“To whom will you compare me? Or who is my equal?” says the Holy One. Lift up your eyes and look to the heavens: Who created all these? He who brings out the starry host one by one and calls forth each of them by name.” (Isaiah 40:25-26 NIV)
Encountering this verse in a recent morning devotion, my mind took me back to a vividly memorable night from my childhood. As the third of five children, there were times when I felt invisible to my parents.
Deciding to test if they would even miss me, one evening I wandered out to the large field behind our house intending to see how long it would take before anyone would even notice I was gone and call out for me.
As I lay down on that hard Georgia soil and gazed up, I was awestruck by one of the most breathtaking scenes I had ever witnessed. In all my years, I cannot remember a more resplendent night sky.
Those feelings of invisibility were immediately swallowed up in the celestial spectacle above me. This experience was perhaps my first conscious realization of an invisible and awesome Creator who had just made himself visible to me.
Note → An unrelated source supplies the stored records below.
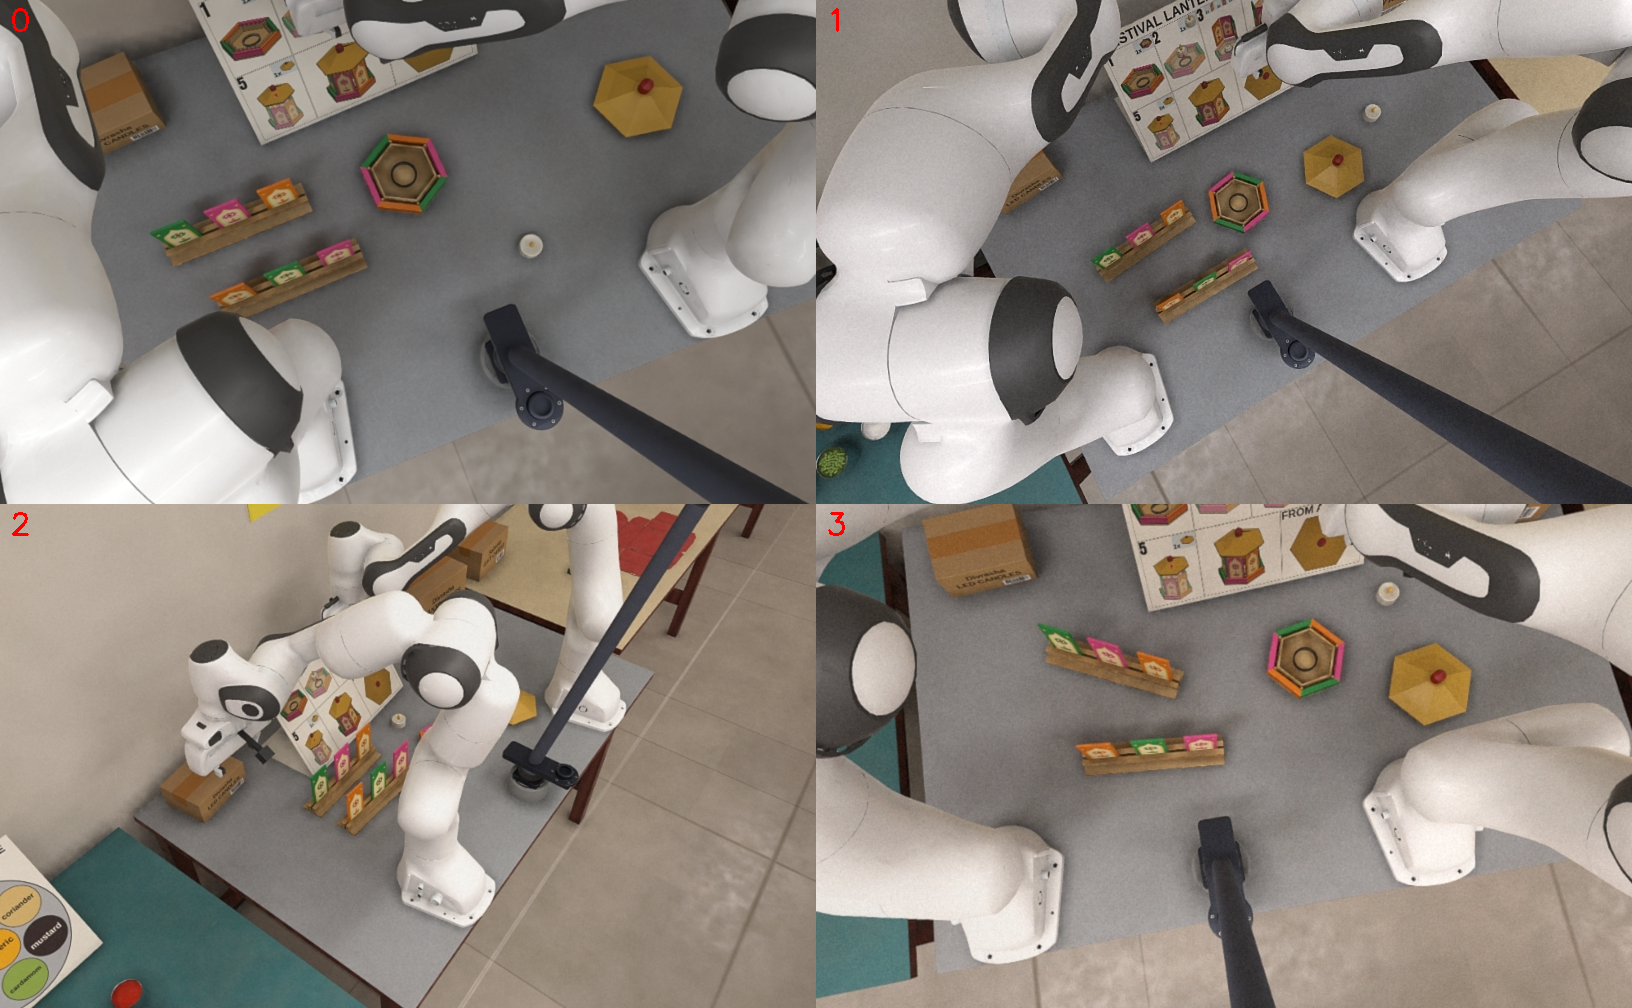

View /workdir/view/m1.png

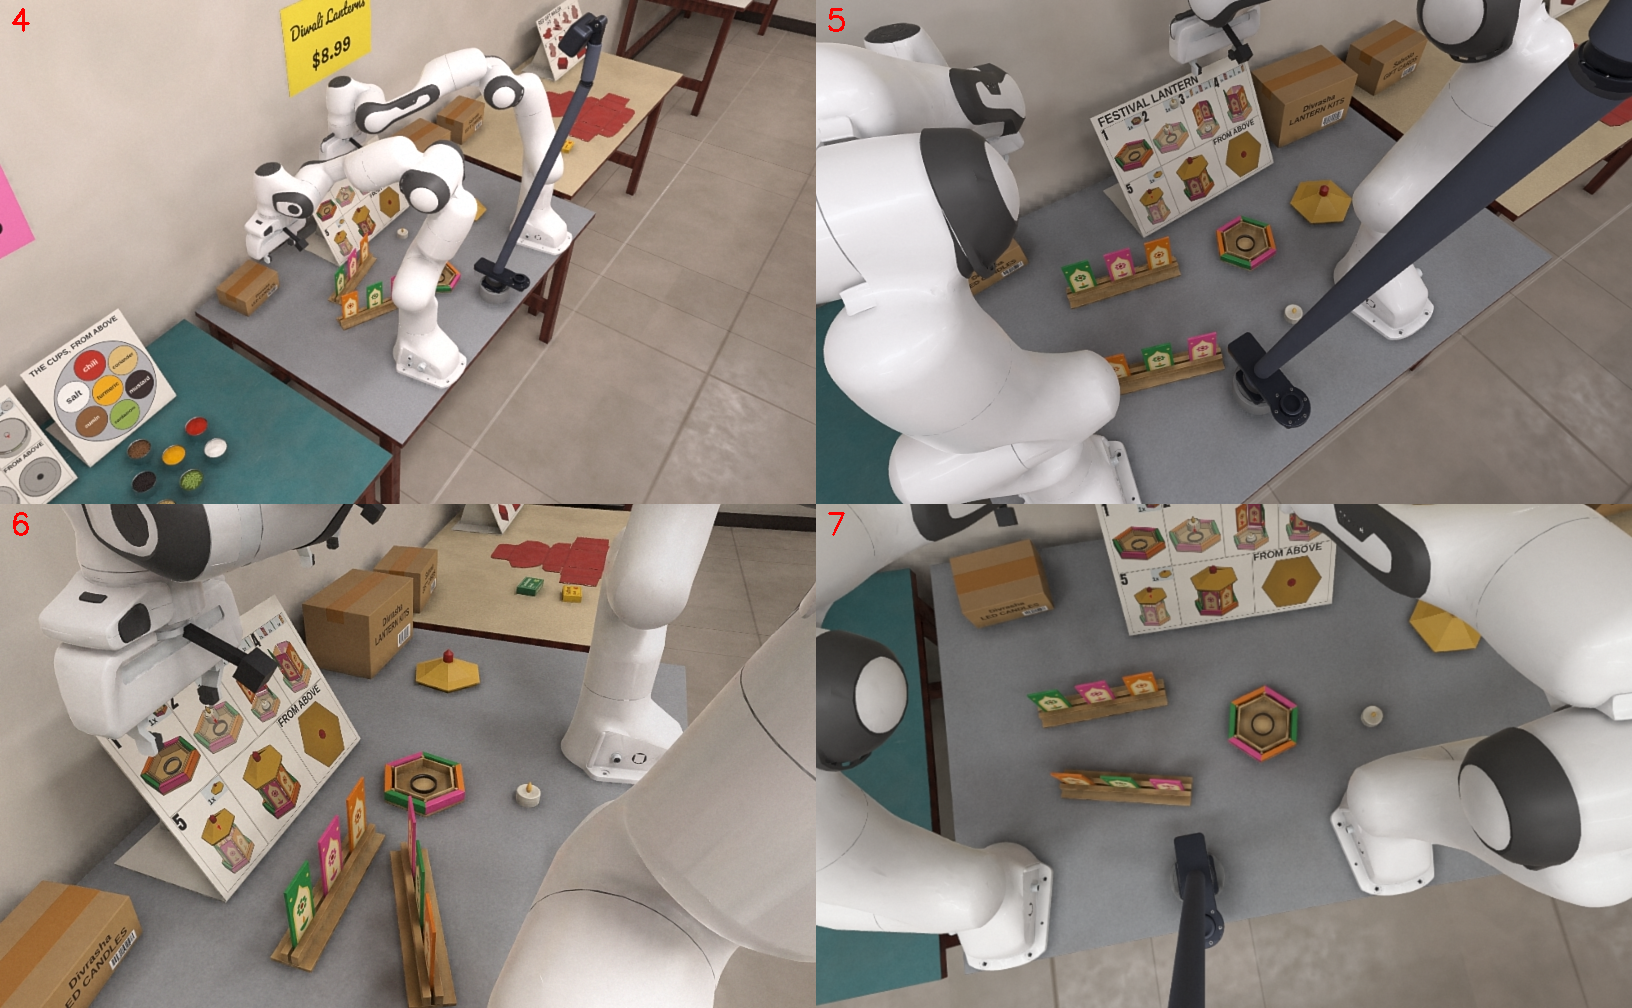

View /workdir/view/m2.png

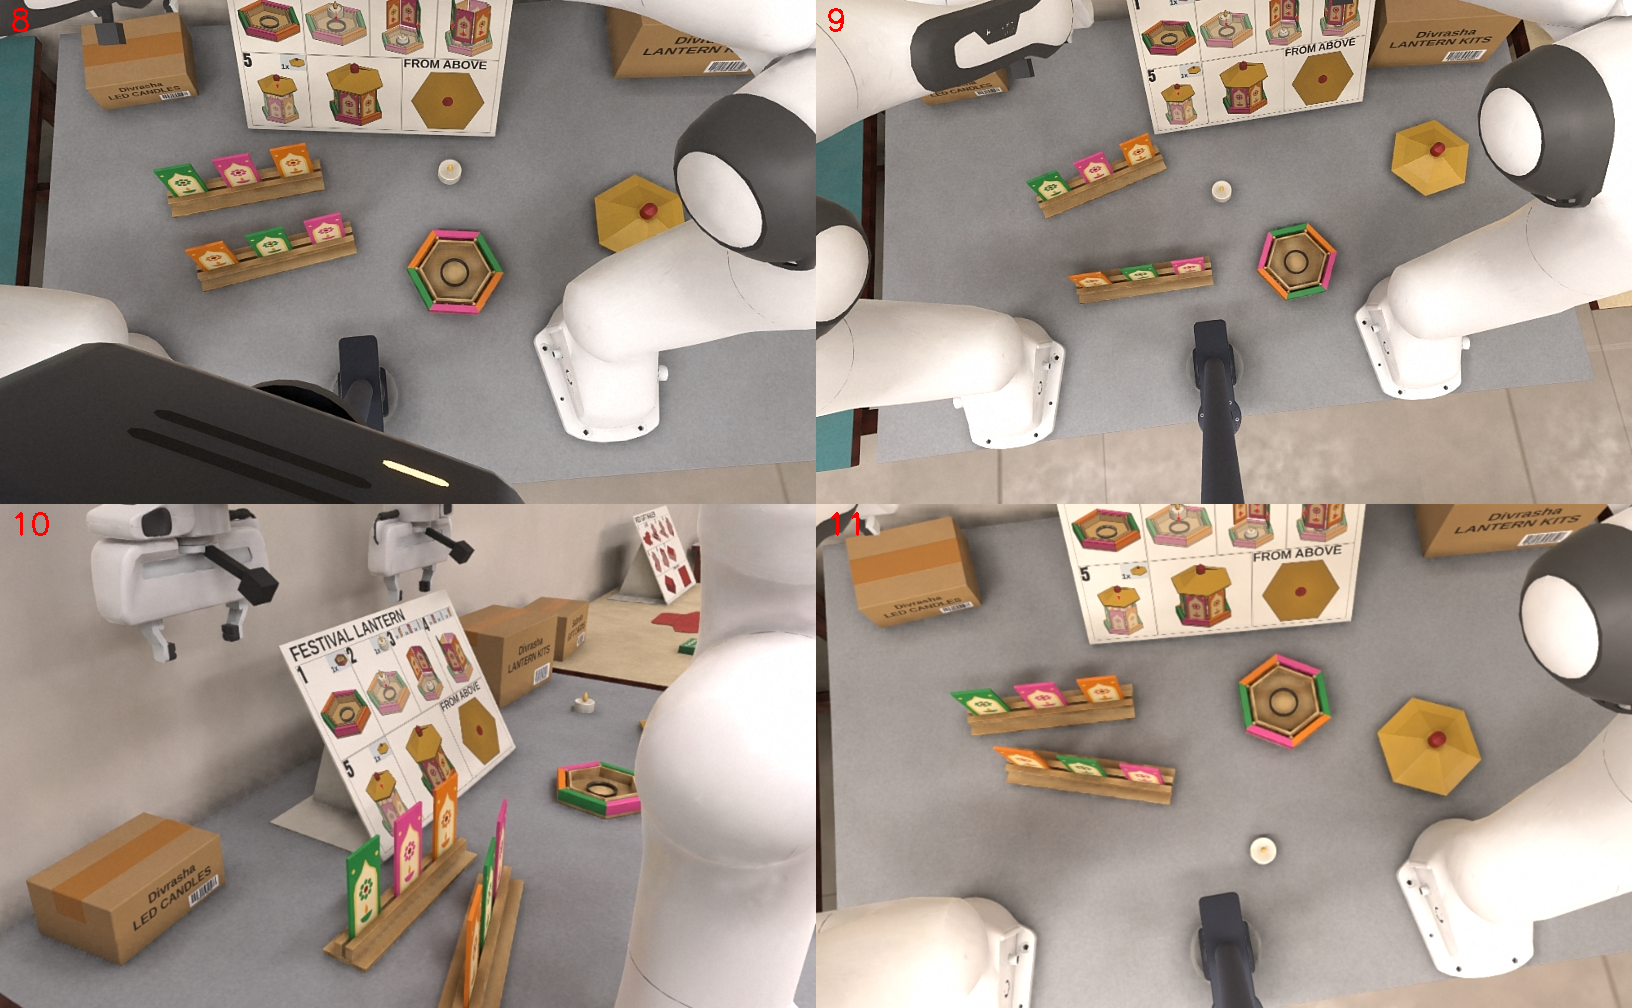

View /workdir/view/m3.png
How quickly my problems seemed so small compared to the vastness of the universe on display. Little did I know at the time just how vast that universe is. The countless stars I could see that night are only a fraction of the 400 billion stars inhabiting our galaxy. Not only that, but we now know that ours is only one of 100 billion other galaxies God created, each of which swarms with hundreds of billions of celestial bodies.
As I reflect on that experience today, I’m reminded of these words penned by David:
“When I consider your heavens, the work of your fingers, the moon and the stars, which you have set in place, what is man that you are mindful of him, the son of man that you care for him.” (Psalm 8:3-4 NIV)
No matter how mindful my parents were of me that night, God certainly was, revealing just a glimpse of his glory. But it would still be years before I realized that this unfathomable Creator desired a personal relationship with me.
So the next time you begin to feel overwhelmed by life or powerless, invisible, and insignificant in the midst of it all, step outside on a clear night and look up. Gaze at the stars and consider that the One who hung each one and calls them each by name is mindful of you. He even sent his Son to die that he might have a relationship with you for all eternity.
Immerse yourself in that truth and those feelings of insignificance should quickly fade as they did for me that memorable Georgia night over fifty years ago.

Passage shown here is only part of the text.